Il Dott. Swank realizzò uno studio poi pubblicato su Lancet nel 1990. Arruolò 144 pazienti con SM e li seguì per ben 34 anni (un follow up memorabile eseguito da un solo gruppo di ricerca). A questi pazienti lui suggerì una dieta con bassi contenuti di grassi saturi (di origine animale) e più tendente ad un'alimentazione vegetariana. Molti dei pazienti seguirono il suo consiglio, ma molti altri no. Senza quindi fare alcuna scelta causale (randomizzazione) si formarono automaticamente due gruppi. Quelli che seguirono una cattiva dieta e quelli che seguivano una buona dieta.

Il limite era stato definito nella quantità di grassi saturi assunti: più o meno di 20gr/giorno (un panino con hamburger e formaggio ha circa 16gr di grassi saturi). Swank riuscì così a documentare come il gruppo che seguiva le indicazioni alimentari suggerite (buona dieta) aveva un rallentamento netto della progressione dei sintomi, anche nei pazienti che avevano situazioni più avanzate. La media di ricadute nei pazienti che non seguirono la dieta fu di una l’anno, in coloro che la seguirono fu di 0,05 l’anno: una riduzione del 95%. Inoltre gli attacchi erano più leggeri. Nel gruppo di pazienti che non seguirono la dieta ci furono poi altre drastiche conseguenze: dopo dieci anni il 50% era finito sulla sedia a rotelle, mentre fra quelli che la seguivano il 25%. Se poi osserviamo i dati di coloro che avevano cominciato la dieta nelle prime fasi della malattia e che non presentavano invalidità, dopo venti anni il 95% di loro non presentava alcun peggioramento o addirittura era leggermente migliorato.

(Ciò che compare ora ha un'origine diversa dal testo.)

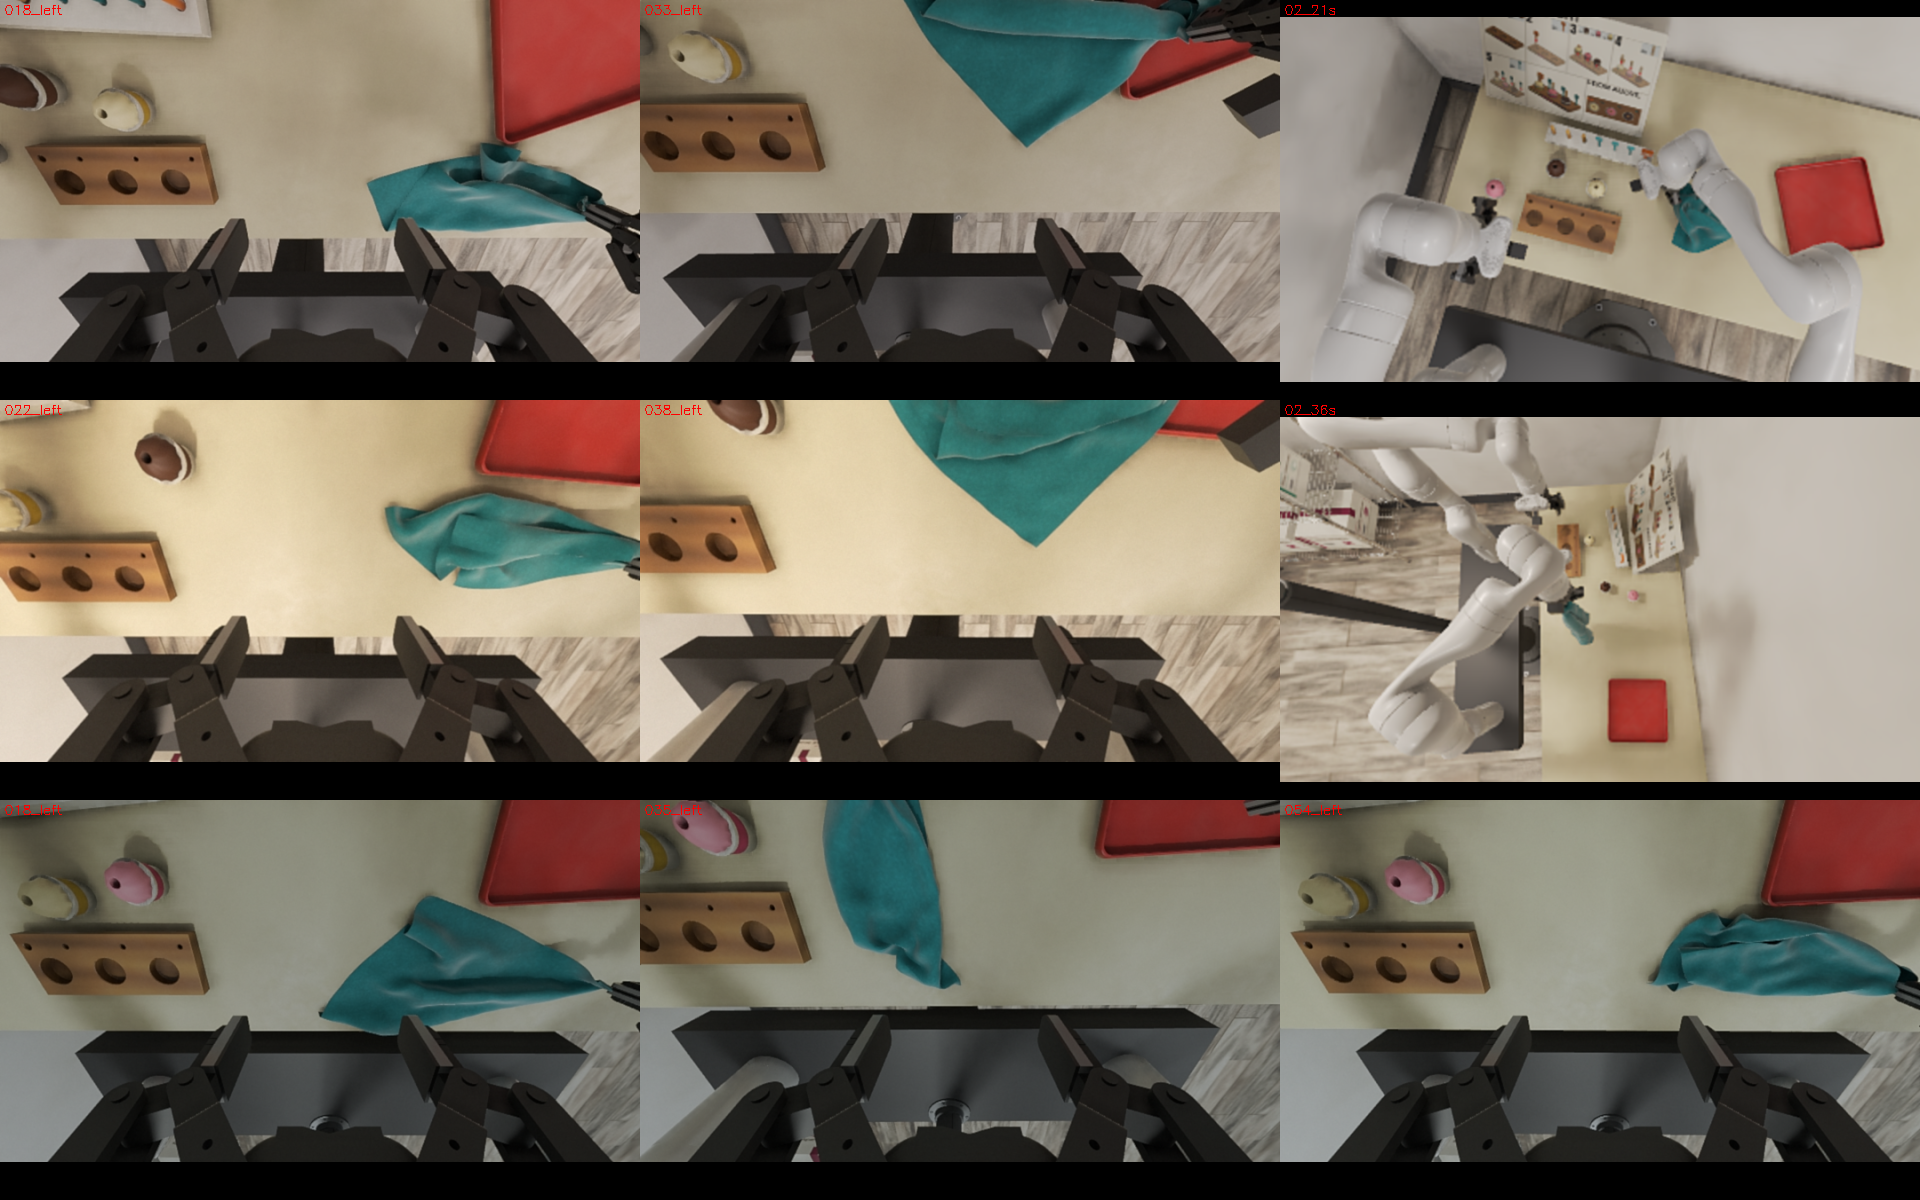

La dieta Swank include sei regole precise da tenere a mente:

  • Niente più carne rossa.
  • Evitare qualsiasi cibo contenete più dell’1% di grassi saturi. I latticini contenenti più dell’1% di grassi devono essere completamente eliminati e mai si deve consumare più di 15 grammi di grassi saturi al giorno. Questo significa eliminare completamente il burro, la margarina e tutti i formaggi. Sono permessi yogurt magro e latte magro (meno dell’1%). Tutti i cibi confezionati contenenti grassi saturi devono essere completamente eliminati. L’olio d'oliva non è un grasso saturo, ma non bisogna comunque eccedere nel suo consumo: non più di 20 grammi al giorno (che sono comunque abbastanza).
  • Evitare la cioccolata in quanto contiene grassi saturi. Il cacao puro invece non ne contiene.
  • Friggere poco e possibilmente a bassa temperatura e senza riutilizzare l’olio.
  • Evitare il caffè, il fumo e altri stimolanti.
  • Dormire molto e se possibile fare una siesta al pomeriggio.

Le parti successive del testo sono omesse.